The simple act of growing our own food can radically help save our planet and our pockets, but something else quite profound also occurs. There is something magical about the way the food we have lovingly planted and watered tastes and nurtures us in return, that food off the supermarket shelves just can’t compete with. And we get to enjoy the benefits of a deep soul nourishment that comes from putting our hands into the soil and calming down to nature’s rhythms, whilst creating a gorgeous vibrant environment to live in.

It’s a win win situation, so dig out your trusty trowel today and join the bandwagon!
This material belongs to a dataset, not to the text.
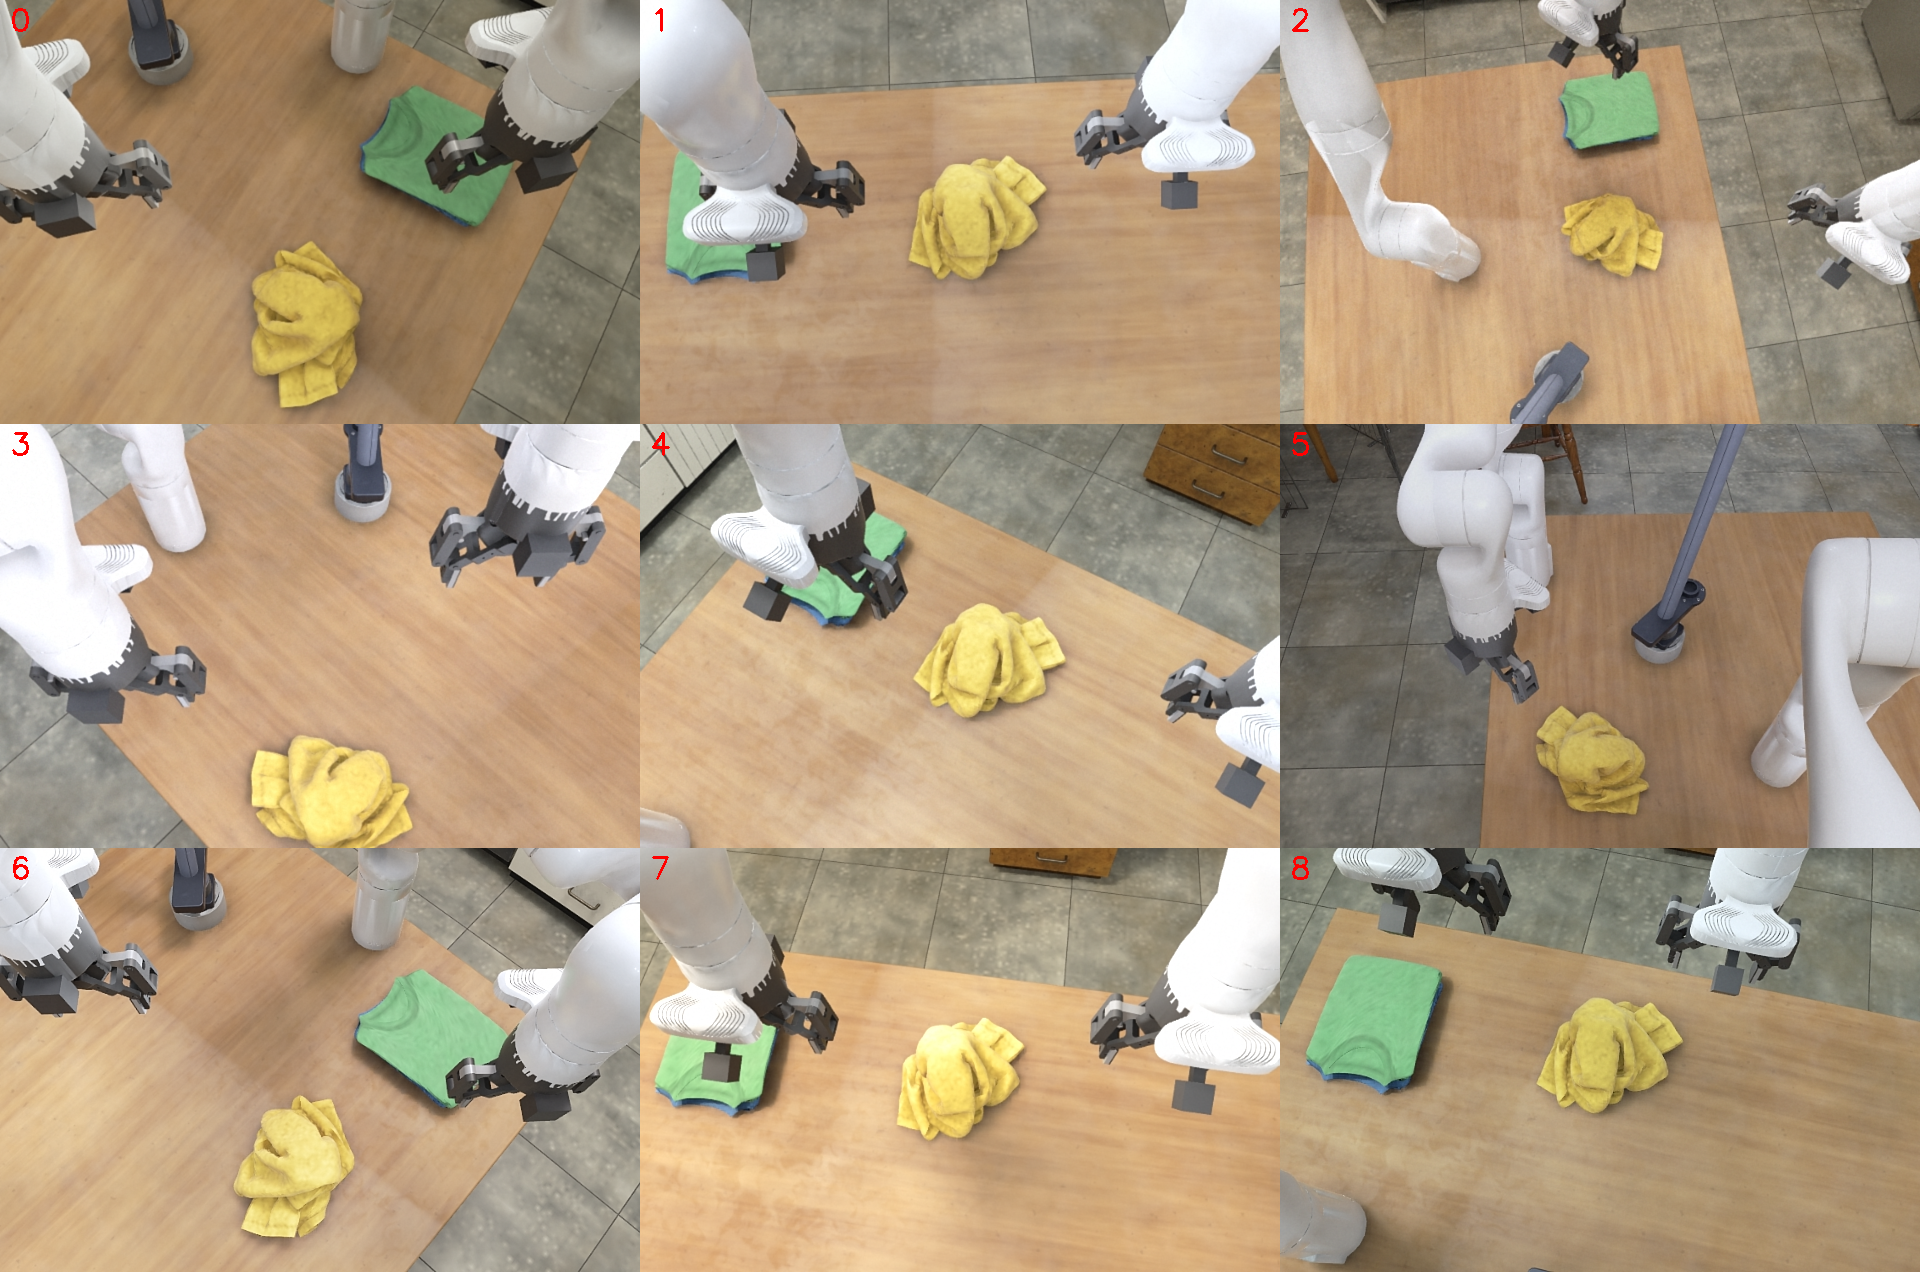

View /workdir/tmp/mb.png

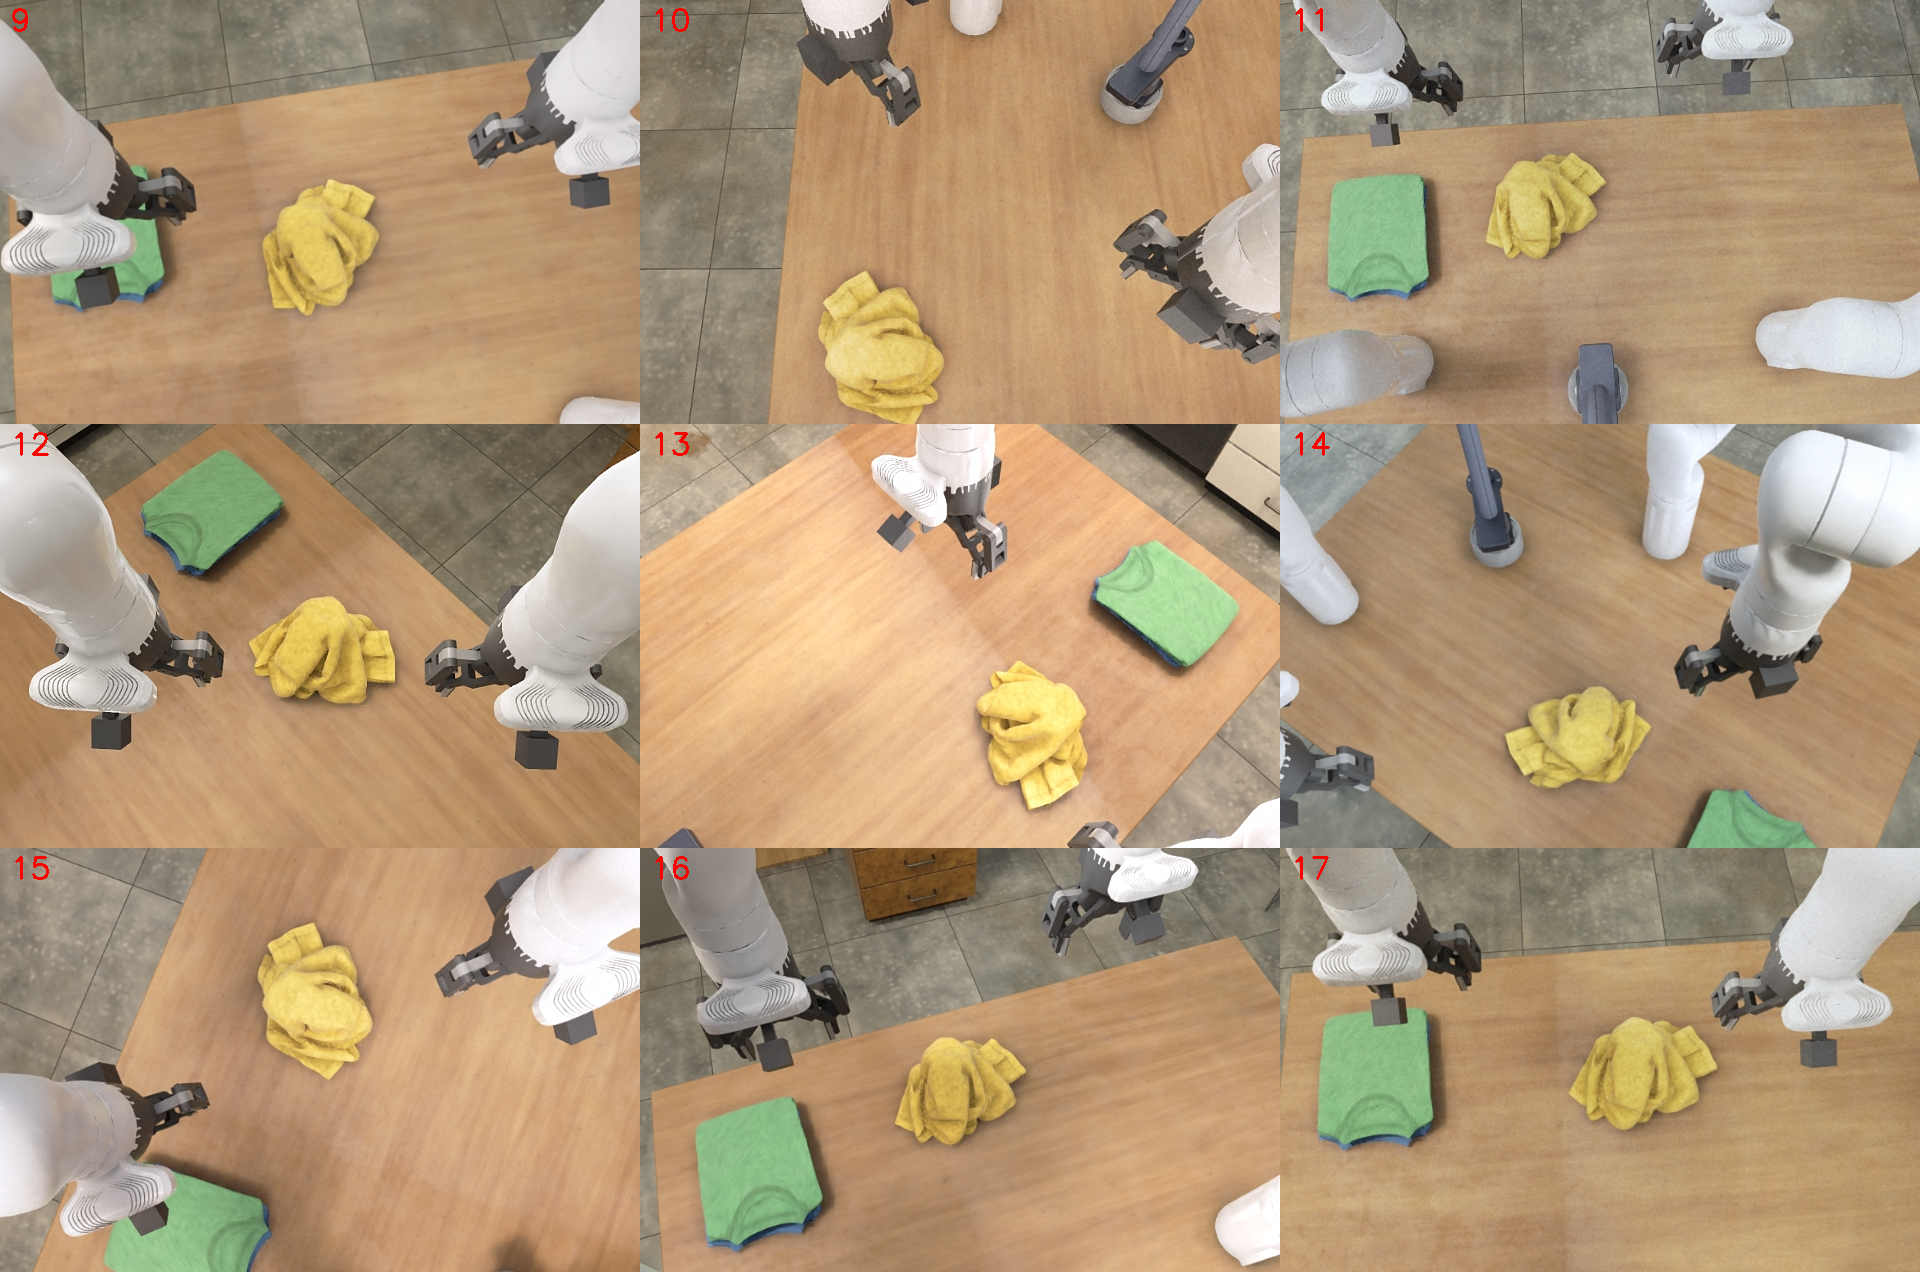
Plant your first seed and enjoy watching possibility grow, knowing that in a suburb in LA one family have achieved the seemingly impossible and are happily living off the grid producing 3 tons of food a year, proving we have everything we need right now to live sustainably on this earth and the only limit is our imagination!

For even more inspiration check out the following sites:

http://www.urbanhomestead.org – the Dervaeses main website
http://www.freedomgardens.org – a free social networking site set up by the Dervaeses with great tips and how to find inspiring growers near you
www.homegrownrevolutionfilm.com (or visit YouTube) for the trailer to their award winning

http://barnyardsandbackyards.org a free social networking site for sustainable and holistic care of farm animals and pets in the city and country”.

Rebecca Toon is a graduate of the Happyzine Positive Writing Course – this was her debut piece.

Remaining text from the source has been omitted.